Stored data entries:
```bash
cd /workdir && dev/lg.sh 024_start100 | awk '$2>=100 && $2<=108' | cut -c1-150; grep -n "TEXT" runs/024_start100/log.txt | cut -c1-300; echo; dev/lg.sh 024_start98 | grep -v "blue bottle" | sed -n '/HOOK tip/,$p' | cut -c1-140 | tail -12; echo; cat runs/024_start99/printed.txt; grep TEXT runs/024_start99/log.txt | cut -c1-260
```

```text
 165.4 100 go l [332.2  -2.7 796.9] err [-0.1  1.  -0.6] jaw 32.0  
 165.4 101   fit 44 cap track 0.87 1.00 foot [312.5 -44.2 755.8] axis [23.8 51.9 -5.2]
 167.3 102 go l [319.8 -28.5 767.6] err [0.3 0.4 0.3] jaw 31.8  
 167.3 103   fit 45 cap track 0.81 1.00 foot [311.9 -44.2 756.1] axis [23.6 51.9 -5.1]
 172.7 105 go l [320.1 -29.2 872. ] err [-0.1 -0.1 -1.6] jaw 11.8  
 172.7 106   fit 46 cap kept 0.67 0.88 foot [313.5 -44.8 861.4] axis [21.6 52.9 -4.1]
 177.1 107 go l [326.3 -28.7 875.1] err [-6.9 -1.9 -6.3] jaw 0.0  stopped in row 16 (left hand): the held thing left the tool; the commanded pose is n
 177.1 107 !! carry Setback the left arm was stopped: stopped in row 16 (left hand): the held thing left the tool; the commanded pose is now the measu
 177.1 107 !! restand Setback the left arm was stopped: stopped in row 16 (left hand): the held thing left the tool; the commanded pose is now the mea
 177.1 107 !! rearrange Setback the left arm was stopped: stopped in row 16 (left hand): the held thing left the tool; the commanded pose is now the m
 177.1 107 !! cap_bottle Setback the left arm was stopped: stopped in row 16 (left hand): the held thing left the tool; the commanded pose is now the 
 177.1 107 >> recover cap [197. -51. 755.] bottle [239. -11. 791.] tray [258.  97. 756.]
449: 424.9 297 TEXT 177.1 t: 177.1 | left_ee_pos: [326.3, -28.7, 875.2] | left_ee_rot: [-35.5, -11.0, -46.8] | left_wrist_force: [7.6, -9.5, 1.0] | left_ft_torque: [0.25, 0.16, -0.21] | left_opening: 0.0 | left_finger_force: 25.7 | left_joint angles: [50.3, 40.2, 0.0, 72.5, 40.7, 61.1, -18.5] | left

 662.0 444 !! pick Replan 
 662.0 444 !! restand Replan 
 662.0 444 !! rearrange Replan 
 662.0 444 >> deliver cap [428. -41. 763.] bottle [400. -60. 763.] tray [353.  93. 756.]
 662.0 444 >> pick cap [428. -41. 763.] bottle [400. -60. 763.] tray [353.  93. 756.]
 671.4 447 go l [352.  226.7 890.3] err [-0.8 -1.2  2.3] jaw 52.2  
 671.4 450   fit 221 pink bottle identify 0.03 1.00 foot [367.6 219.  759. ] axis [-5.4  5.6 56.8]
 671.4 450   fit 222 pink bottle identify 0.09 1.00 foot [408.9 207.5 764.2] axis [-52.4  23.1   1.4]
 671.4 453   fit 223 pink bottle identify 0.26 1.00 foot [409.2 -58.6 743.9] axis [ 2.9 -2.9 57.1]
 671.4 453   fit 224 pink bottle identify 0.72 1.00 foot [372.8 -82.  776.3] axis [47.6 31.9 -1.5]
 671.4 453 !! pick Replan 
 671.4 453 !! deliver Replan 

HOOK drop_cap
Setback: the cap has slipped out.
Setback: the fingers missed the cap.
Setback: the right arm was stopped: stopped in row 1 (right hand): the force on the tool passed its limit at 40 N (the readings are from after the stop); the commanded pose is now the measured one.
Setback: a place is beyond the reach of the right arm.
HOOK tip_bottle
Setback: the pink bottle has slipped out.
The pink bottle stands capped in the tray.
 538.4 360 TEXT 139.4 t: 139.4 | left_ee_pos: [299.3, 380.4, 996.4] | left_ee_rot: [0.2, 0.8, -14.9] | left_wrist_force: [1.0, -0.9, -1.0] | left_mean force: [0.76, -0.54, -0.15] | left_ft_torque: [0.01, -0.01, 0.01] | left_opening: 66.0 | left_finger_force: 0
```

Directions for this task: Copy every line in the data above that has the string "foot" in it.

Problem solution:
 165.4 101   fit 44 cap track 0.87 1.00 foot [312.5 -44.2 755.8] axis [23.8 51.9 -5.2]
 167.3 103   fit 45 cap track 0.81 1.00 foot [311.9 -44.2 756.1] axis [23.6 51.9 -5.1]
 172.7 106   fit 46 cap kept 0.67 0.88 foot [313.5 -44.8 861.4] axis [21.6 52.9 -4.1]
 671.4 450   fit 221 pink bottle identify 0.03 1.00 foot [367.6 219.  759. ] axis [-5.4  5.6 56.8]
 671.4 450   fit 222 pink bottle identify 0.09 1.00 foot [408.9 207.5 764.2] axis [-52.4  23.1   1.4]
 671.4 453   fit 223 pink bottle identify 0.26 1.00 foot [409.2 -58.6 743.9] axis [ 2.9 -2.9 57.1]
 671.4 453   fit 224 pink bottle identify 0.72 1.00 foot [372.8 -82.  776.3] axis [47.6 31.9 -1.5]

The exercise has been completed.